42:  text = link.sub(refrepl, text)
43:  
44:  print text

The regular expressions in Lines 13 and 17 are fairly easy to understand. The first one looks for the links in the body of the text and the second looks for the labels.

The key to the script are the four data structures: links, labels, order, and newlabels. For our example document, links is the list of tuples

[('succeeded', '2'),
 ('single character', '4'),
 ('under confinement', '3'),
 ('slaves', '1')]

labels is the dictionary

{'1': 'http://daringfireball.net/markdown/',
 '3': 'http://docs.python.org/library/index.html',
 '2': 'http://www.google.com/',
 '4': 'http://www.kungfugrippe.com/'}

order is the list

['2', '4', '3', '1']

and newlabels is the list of strings

['[1]: http://www.google.com/',
 '[2]: http://docs.python.org/library/index.html',
 '[3]: http://www.kungfugrippe.com/',
 '[4]: http://daringfireball.net/markdown/']

links and labels are built via the regex findall method in Lines 25-26. links is the direct output of the method and maintains the order in which the links appear in the text. labels is that same output, but converted to a dictionary. Its order, which we don’t care about, is lost in the conversion, but it can be used to easily access the URL from the link label.

order is the order in which the link labels first appear in the text. The if statement in Line 32 ensures that repeated links don’t overwrite each other.

newlabels is built from labels and order in Line 36. It’s the list of labels after the renumbering. Line 39 deletes the original label lines and puts the new ones at the end of the document.

Finally, Line 42 replaces all the link labels in the body of the text with the new values. Rather than a replacement string, it uses a simple replacement function defined in Lines 19-21 to do so.

Barring any bugs I haven’t found yet, this script (or filter) will work on any Markdown document and can be used either directly from the command line or through whatever system your text editor uses to call external scripts.

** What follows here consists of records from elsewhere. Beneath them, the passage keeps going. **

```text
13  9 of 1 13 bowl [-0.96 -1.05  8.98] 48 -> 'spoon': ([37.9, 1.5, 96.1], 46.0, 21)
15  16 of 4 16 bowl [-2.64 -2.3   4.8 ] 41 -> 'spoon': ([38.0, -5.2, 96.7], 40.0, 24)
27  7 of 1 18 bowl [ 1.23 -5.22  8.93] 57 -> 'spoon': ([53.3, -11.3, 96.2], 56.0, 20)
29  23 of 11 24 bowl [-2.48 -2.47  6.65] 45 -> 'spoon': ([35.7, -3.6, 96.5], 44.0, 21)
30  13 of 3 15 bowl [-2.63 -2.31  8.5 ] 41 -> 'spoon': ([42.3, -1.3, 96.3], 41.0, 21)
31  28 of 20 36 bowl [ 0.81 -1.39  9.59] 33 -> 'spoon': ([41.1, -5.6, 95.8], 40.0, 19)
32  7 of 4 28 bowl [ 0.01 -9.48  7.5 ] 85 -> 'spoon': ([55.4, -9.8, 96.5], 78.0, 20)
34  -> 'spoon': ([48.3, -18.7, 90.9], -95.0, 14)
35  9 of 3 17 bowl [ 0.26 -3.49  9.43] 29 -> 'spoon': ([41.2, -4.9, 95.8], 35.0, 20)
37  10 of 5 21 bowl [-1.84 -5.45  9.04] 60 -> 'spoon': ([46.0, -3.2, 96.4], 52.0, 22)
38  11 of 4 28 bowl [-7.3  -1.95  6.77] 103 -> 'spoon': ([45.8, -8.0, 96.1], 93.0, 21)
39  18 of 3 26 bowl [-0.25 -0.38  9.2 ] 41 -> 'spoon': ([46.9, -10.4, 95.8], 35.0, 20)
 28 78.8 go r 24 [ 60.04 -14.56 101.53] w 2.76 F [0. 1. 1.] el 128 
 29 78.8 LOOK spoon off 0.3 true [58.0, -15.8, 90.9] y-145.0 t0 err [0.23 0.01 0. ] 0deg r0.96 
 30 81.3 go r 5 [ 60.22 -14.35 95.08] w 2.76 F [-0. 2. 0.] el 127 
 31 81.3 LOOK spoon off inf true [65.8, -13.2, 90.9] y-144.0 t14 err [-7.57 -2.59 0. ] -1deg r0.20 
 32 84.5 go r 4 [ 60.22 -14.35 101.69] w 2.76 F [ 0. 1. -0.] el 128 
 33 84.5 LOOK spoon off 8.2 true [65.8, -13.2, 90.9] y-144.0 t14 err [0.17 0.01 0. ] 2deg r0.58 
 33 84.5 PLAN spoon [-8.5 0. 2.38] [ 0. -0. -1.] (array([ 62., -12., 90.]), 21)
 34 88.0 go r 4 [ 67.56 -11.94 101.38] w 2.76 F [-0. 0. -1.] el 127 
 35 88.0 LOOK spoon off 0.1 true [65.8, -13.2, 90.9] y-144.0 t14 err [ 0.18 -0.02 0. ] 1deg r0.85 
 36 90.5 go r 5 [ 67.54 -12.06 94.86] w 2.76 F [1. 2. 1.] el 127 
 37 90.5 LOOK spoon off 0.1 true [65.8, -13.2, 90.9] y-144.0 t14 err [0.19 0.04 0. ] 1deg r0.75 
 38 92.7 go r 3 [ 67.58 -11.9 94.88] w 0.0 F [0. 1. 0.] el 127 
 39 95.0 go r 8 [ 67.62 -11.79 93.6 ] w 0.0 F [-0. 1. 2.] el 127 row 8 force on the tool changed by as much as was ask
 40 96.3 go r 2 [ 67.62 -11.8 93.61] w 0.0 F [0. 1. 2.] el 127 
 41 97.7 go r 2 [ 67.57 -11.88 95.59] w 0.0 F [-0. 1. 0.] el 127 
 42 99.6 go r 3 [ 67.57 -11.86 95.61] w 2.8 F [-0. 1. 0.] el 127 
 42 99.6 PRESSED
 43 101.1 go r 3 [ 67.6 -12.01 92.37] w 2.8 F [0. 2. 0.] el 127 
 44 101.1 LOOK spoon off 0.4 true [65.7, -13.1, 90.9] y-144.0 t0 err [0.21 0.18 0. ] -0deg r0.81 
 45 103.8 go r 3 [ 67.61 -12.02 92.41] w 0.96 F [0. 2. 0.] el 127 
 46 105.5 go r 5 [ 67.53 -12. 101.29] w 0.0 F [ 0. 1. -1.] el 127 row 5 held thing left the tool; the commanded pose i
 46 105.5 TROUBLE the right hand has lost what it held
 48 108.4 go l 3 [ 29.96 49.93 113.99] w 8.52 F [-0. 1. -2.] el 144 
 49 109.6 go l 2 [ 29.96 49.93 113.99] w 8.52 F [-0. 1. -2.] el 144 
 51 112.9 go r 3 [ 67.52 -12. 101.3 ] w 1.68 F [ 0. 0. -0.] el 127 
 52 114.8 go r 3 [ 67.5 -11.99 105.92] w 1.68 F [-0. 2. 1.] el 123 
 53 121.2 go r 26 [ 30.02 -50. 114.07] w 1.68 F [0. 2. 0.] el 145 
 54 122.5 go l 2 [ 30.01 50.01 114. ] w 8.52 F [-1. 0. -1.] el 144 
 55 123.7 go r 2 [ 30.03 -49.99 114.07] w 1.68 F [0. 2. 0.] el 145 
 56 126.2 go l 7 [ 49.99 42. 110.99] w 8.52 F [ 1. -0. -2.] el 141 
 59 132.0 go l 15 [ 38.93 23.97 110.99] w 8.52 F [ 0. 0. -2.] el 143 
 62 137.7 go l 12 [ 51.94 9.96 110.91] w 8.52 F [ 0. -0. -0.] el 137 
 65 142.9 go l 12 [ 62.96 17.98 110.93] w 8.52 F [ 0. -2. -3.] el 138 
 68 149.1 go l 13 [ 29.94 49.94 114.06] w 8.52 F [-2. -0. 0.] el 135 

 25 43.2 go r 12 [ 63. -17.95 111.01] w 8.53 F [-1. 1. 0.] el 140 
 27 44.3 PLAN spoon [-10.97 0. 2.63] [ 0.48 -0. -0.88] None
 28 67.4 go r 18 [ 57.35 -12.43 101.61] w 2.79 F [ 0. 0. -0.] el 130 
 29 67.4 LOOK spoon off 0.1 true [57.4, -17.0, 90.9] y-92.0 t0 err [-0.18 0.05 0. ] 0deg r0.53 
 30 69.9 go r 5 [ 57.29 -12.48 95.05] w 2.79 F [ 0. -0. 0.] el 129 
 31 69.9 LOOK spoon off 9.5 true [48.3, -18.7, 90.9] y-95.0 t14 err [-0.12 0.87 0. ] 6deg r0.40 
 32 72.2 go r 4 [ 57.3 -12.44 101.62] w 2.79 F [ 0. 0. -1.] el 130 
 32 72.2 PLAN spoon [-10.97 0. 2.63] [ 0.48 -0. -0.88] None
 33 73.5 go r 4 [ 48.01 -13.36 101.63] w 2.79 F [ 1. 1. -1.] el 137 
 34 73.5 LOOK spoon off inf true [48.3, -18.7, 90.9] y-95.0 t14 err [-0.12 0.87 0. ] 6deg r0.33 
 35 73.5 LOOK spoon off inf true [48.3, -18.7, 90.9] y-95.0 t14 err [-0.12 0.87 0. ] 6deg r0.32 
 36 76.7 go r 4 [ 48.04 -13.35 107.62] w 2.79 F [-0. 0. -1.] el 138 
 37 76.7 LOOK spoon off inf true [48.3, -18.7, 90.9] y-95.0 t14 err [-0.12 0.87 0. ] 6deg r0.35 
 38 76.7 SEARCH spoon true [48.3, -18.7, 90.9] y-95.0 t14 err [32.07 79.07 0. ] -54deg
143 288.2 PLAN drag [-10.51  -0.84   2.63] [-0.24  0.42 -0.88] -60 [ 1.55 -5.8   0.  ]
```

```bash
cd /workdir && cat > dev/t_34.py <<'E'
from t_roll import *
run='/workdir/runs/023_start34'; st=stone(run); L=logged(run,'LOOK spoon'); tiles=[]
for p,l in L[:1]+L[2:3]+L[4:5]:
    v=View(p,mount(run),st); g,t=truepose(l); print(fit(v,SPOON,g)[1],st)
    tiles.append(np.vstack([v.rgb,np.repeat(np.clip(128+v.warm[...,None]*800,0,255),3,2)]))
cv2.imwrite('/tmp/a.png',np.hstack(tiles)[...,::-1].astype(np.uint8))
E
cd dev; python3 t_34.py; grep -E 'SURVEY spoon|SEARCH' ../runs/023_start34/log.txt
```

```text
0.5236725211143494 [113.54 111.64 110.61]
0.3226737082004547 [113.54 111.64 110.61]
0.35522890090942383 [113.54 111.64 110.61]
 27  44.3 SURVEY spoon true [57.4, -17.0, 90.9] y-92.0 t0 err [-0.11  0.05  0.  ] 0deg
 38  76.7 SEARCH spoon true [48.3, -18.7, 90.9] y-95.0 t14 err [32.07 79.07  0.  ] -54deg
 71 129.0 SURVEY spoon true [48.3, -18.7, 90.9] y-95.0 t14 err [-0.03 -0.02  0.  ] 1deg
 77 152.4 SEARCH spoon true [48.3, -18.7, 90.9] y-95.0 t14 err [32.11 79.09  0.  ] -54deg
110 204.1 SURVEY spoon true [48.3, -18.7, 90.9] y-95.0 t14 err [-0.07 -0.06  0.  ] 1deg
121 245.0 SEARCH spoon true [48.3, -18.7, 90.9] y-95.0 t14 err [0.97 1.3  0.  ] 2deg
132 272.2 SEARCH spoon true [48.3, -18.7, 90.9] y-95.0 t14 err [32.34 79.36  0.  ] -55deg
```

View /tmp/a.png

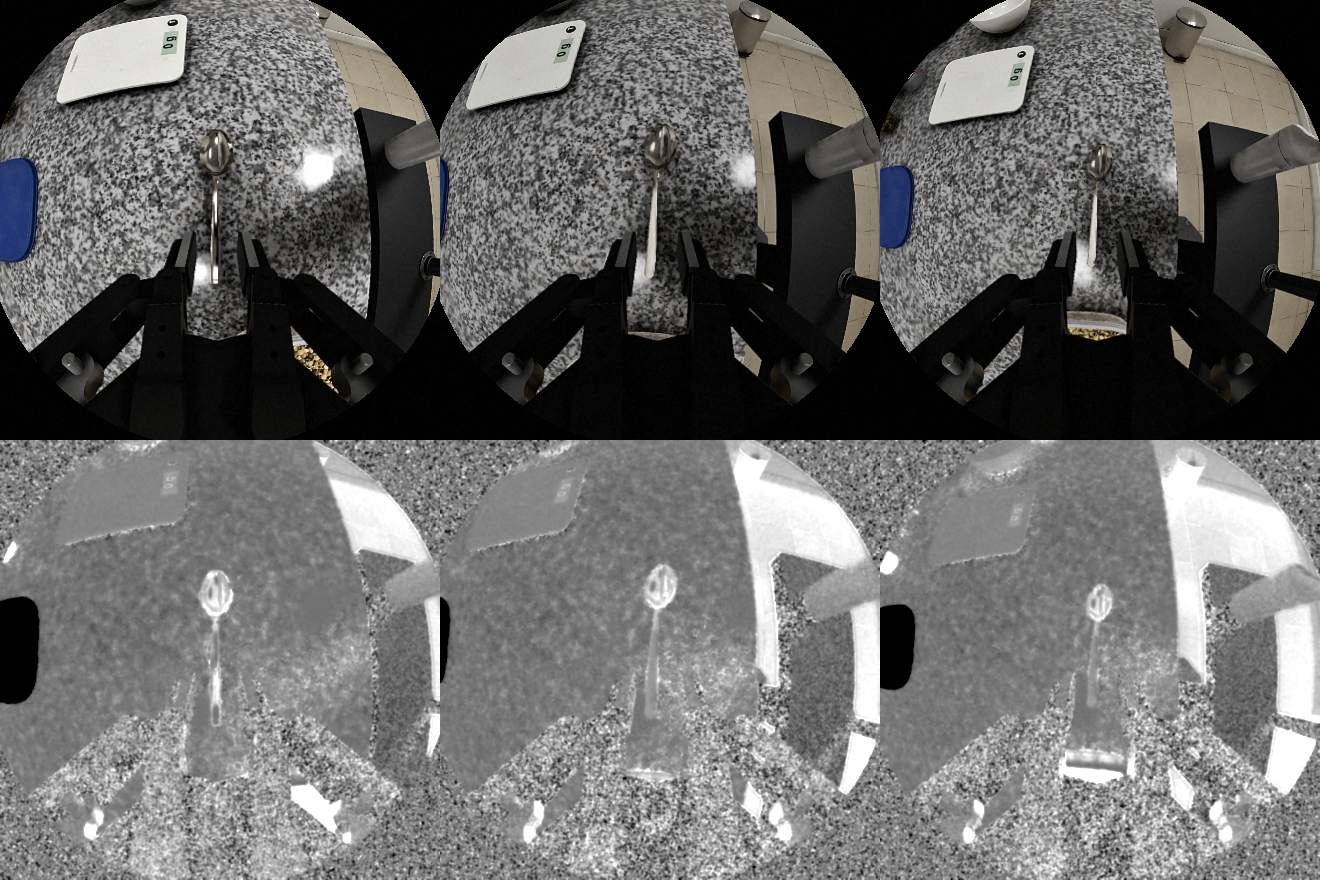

I have it stored in BBEdit’s Text Filters folder under the name “Tidy Markdown Reference Links.py,” so I can call it from the Text ‣ Apply Text Filter submenu.

I should mention that although this script is fairly compact and simple, it didn’t spring from my head fully formed. There were starts and stops as I figured out which data structures were needed and how they could be built. Each little subsection of the script was tested as I went along. The order list was originally a list of tuples; it wasn’t until I had a working version of the entire script that I realized that it could be simplified down to a list of link labels. That change shortened the script by five lines or so and, more importantly, clarified its logic.

Despite these improvements, the script is hardly foolproof. The Markdown source of this very post confuses the hell out it. Not only does it think there are links in the sample document (which you’d probably guess), it also thinks the [%s][%d] in Line 21 of the script is a link (and the one in this sentence, too). And why wouldn’t it? To distinguish between real links and things that look like links in embedded source code, the script would have to be able to parse Markdown, not just match a couple of short regular expressions. This is a variant on what Hamish Sanderson said in the comments on an earlier post.

At the moment, I’m not willing to sacrifice the simplicity of the Tidy script to get it to handle weird posts like this one. But if I find that it fails often with the kind of input I commonly give it, I’ll have to revisit that decision.

As Wilde also said, “Experience is the name everyone gives to their mistakes.”


  1. I didn’t think Seth Brown’s formd did that, but this tweet from Brett Terpsta says I was wrong about that.